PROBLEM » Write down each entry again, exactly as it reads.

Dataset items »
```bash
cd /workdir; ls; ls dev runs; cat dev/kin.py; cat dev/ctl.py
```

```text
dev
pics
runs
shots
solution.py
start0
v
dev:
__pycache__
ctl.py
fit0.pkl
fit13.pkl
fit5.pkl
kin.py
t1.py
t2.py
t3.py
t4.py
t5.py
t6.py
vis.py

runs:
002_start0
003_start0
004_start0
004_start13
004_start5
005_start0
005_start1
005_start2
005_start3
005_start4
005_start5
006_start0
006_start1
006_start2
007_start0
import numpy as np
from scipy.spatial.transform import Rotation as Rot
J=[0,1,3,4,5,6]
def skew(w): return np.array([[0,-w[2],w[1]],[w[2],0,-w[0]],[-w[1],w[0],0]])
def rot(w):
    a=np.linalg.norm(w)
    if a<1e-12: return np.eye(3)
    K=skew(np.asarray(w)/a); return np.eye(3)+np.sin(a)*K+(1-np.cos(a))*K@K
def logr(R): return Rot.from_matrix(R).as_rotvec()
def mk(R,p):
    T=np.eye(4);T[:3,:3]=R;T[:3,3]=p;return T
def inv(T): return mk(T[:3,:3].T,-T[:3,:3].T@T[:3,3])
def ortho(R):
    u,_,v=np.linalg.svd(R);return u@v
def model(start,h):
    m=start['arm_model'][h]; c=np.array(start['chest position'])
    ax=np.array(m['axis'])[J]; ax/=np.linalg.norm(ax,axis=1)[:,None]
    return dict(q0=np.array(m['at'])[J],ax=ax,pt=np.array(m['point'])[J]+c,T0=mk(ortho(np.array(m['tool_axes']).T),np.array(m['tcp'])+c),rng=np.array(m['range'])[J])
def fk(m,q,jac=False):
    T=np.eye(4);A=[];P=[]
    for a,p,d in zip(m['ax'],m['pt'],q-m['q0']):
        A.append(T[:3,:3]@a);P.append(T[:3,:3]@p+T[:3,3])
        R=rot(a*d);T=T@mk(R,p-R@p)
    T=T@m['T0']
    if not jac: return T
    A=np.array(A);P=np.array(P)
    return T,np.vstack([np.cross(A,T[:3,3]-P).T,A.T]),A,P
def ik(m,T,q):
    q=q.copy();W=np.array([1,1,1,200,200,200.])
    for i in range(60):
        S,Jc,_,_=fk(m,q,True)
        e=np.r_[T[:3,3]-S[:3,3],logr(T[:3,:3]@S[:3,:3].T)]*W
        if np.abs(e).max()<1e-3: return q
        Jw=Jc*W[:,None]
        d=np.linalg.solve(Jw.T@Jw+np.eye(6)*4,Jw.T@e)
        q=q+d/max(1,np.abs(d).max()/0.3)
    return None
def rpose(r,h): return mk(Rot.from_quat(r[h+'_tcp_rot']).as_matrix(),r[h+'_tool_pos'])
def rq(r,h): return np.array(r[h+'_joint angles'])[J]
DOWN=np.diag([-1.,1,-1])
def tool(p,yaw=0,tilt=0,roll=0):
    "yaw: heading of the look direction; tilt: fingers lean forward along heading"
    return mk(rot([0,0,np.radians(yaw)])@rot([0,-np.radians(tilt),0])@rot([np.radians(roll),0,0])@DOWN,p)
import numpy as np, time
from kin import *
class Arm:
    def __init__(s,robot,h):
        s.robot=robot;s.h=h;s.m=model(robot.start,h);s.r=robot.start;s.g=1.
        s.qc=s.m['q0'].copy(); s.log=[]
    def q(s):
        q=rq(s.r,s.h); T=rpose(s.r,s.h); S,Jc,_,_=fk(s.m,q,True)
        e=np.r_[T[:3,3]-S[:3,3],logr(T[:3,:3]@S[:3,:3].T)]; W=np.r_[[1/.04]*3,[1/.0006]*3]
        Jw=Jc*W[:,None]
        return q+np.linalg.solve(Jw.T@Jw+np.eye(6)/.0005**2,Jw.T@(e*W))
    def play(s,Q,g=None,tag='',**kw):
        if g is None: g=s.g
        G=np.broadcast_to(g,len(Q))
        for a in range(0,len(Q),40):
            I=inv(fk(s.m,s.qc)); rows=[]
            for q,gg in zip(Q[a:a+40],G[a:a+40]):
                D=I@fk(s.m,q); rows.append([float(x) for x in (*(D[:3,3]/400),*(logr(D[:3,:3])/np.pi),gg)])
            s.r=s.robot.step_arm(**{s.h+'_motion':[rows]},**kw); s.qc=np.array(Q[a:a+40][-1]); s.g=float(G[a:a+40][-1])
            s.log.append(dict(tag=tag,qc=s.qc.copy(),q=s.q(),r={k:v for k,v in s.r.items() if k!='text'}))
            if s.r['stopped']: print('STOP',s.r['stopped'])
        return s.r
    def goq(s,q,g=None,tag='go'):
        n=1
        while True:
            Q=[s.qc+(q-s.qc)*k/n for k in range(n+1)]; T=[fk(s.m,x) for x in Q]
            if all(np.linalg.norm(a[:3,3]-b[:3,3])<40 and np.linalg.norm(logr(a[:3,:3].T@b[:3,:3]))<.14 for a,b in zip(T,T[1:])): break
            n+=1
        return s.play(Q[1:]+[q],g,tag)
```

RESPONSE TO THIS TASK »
```bash
cd /workdir; ls; ls dev runs; cat dev/kin.py; cat dev/ctl.py
```

```text
dev
pics
runs
shots
solution.py
start0
v
dev:
__pycache__
ctl.py
fit0.pkl
fit13.pkl
fit5.pkl
kin.py
t1.py
t2.py
t3.py
t4.py
t5.py
t6.py
vis.py

runs:
002_start0
003_start0
004_start0
004_start13
004_start5
005_start0
005_start1
005_start2
005_start3
005_start4
005_start5
006_start0
006_start1
006_start2
007_start0
import numpy as np
from scipy.spatial.transform import Rotation as Rot
J=[0,1,3,4,5,6]
def skew(w): return np.array([[0,-w[2],w[1]],[w[2],0,-w[0]],[-w[1],w[0],0]])
def rot(w):
    a=np.linalg.norm(w)
    if a<1e-12: return np.eye(3)
    K=skew(np.asarray(w)/a); return np.eye(3)+np.sin(a)*K+(1-np.cos(a))*K@K
def logr(R): return Rot.from_matrix(R).as_rotvec()
def mk(R,p):
    T=np.eye(4);T[:3,:3]=R;T[:3,3]=p;return T
def inv(T): return mk(T[:3,:3].T,-T[:3,:3].T@T[:3,3])
def ortho(R):
    u,_,v=np.linalg.svd(R);return u@v
def model(start,h):
    m=start['arm_model'][h]; c=np.array(start['chest position'])
    ax=np.array(m['axis'])[J]; ax/=np.linalg.norm(ax,axis=1)[:,None]
    return dict(q0=np.array(m['at'])[J],ax=ax,pt=np.array(m['point'])[J]+c,T0=mk(ortho(np.array(m['tool_axes']).T),np.array(m['tcp'])+c),rng=np.array(m['range'])[J])
def fk(m,q,jac=False):
    T=np.eye(4);A=[];P=[]
    for a,p,d in zip(m['ax'],m['pt'],q-m['q0']):
        A.append(T[:3,:3]@a);P.append(T[:3,:3]@p+T[:3,3])
        R=rot(a*d);T=T@mk(R,p-R@p)
    T=T@m['T0']
    if not jac: return T
    A=np.array(A);P=np.array(P)
    return T,np.vstack([np.cross(A,T[:3,3]-P).T,A.T]),A,P
def ik(m,T,q):
    q=q.copy();W=np.array([1,1,1,200,200,200.])
    for i in range(60):
        S,Jc,_,_=fk(m,q,True)
        e=np.r_[T[:3,3]-S[:3,3],logr(T[:3,:3]@S[:3,:3].T)]*W
        if np.abs(e).max()<1e-3: return q
        Jw=Jc*W[:,None]
        d=np.linalg.solve(Jw.T@Jw+np.eye(6)*4,Jw.T@e)
        q=q+d/max(1,np.abs(d).max()/0.3)
    return None
def rpose(r,h): return mk(Rot.from_quat(r[h+'_tcp_rot']).as_matrix(),r[h+'_tool_pos'])
def rq(r,h): return np.array(r[h+'_joint angles'])[J]
DOWN=np.diag([-1.,1,-1])
def tool(p,yaw=0,tilt=0,roll=0):
    "yaw: heading of the look direction; tilt: fingers lean forward along heading"
    return mk(rot([0,0,np.radians(yaw)])@rot([0,-np.radians(tilt),0])@rot([np.radians(roll),0,0])@DOWN,p)
import numpy as np, time
from kin import *
class Arm:
    def __init__(s,robot,h):
        s.robot=robot;s.h=h;s.m=model(robot.start,h);s.r=robot.start;s.g=1.
        s.qc=s.m['q0'].copy(); s.log=[]
    def q(s):
        q=rq(s.r,s.h); T=rpose(s.r,s.h); S,Jc,_,_=fk(s.m,q,True)
        e=np.r_[T[:3,3]-S[:3,3],logr(T[:3,:3]@S[:3,:3].T)]; W=np.r_[[1/.04]*3,[1/.0006]*3]
        Jw=Jc*W[:,None]
        return q+np.linalg.solve(Jw.T@Jw+np.eye(6)/.0005**2,Jw.T@(e*W))
    def play(s,Q,g=None,tag='',**kw):
        if g is None: g=s.g
        G=np.broadcast_to(g,len(Q))
        for a in range(0,len(Q),40):
            I=inv(fk(s.m,s.qc)); rows=[]
            for q,gg in zip(Q[a:a+40],G[a:a+40]):
                D=I@fk(s.m,q); rows.append([float(x) for x in (*(D[:3,3]/400),*(logr(D[:3,:3])/np.pi),gg)])
            s.r=s.robot.step_arm(**{s.h+'_motion':[rows]},**kw); s.qc=np.array(Q[a:a+40][-1]); s.g=float(G[a:a+40][-1])
            s.log.append(dict(tag=tag,qc=s.qc.copy(),q=s.q(),r={k:v for k,v in s.r.items() if k!='text'}))
            if s.r['stopped']: print('STOP',s.r['stopped'])
        return s.r
    def goq(s,q,g=None,tag='go'):
        n=1
        while True:
            Q=[s.qc+(q-s.qc)*k/n for k in range(n+1)]; T=[fk(s.m,x) for x in Q]
            if all(np.linalg.norm(a[:3,3]-b[:3,3])<40 and np.linalg.norm(logr(a[:3,:3].T@b[:3,:3]))<.14 for a,b in zip(T,T[1:])): break
            n+=1
        return s.play(Q[1:]+[q],g,tag)
```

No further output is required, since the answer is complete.